Why is it always like this?

These past few days, I've been rejected... They turn me down... All of 'em... As always like before, all of them pretended.. Pretended as if they care.

A lot of people tell you that they care... Well, for crying out loud, they actually don't! All of them are the same. ALL of them... Why am I always the one being rejected? Why am I always the one beeing isolated? Why am I always hated?

I've done my best to change but nothing happens. As usual, it results to even more pain... I isolate, I cry, and cry and nothing happens. They just don't care... Even my so-called friends aren't there for me...

Nobody cares for me...

Not even my parents...

Not even my friends...

Not even the person I truly care for...

This is the end of it, is it not?

I wish I could just... Sigh...

I wish I could just die right now. I'm so damn tired of my life... This is the second time it happened...

Somebody told me before... Cutting is not the solution.

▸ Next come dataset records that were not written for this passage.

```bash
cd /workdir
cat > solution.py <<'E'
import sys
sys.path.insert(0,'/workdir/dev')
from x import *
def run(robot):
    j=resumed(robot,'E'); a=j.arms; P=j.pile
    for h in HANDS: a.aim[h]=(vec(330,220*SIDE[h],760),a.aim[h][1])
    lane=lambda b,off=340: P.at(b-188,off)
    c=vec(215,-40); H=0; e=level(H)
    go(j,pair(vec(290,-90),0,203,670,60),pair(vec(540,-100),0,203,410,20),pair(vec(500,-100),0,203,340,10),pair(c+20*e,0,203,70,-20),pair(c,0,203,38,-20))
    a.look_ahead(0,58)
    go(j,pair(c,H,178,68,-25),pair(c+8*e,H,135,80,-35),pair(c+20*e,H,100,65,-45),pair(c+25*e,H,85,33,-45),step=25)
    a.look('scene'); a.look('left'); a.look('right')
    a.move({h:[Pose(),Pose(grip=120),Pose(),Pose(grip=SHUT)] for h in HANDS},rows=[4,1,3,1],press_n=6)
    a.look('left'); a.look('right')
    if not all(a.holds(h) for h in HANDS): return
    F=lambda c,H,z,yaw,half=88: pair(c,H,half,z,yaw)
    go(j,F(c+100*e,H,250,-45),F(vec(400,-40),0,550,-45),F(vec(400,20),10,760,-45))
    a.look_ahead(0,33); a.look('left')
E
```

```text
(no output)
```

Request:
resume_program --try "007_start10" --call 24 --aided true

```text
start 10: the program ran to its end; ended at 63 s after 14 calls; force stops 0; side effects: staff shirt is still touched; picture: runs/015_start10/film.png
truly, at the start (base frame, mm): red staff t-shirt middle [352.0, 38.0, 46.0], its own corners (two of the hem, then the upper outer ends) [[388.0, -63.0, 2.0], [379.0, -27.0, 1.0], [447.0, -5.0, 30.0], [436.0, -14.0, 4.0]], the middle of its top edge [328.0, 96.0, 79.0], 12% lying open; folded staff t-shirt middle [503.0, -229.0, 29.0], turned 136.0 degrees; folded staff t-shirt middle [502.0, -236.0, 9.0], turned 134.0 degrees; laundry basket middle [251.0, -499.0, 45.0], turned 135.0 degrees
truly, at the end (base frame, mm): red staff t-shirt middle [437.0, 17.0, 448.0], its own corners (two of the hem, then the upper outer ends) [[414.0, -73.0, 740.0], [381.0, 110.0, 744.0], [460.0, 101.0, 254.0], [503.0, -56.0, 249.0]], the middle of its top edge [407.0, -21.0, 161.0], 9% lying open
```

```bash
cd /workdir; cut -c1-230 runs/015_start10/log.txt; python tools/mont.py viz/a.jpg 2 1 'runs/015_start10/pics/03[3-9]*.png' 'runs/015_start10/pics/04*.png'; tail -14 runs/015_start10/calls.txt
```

Sigh... Is it not? Yeah, it won't do a thing.. But it will end it all. It will end all of your sufferings. It will put off the pain... It will cure you...

All those people who told you that they care, do you believe it? They gained my trust, they gained it all. But what more if it comes to this? You'll wake up finding yourself alone...

I'm always in the dark. Nobody ever cared for me... I'm always wrong and yes, they're always right.

Long ago, I always isolated myself from people.. I don't want to get hurt. But it only prolonged my sufferings.

I decided to change... At first you'll find happiness, develops into love... and... you end with tears...

Why is life so unfair sometimes? Am I fated to feel pain since birth? Sigh...

Life taught me a lot... But there's one lesson that I won't forget...

Love starts with a smile, develops with a kiss and always ends with tears.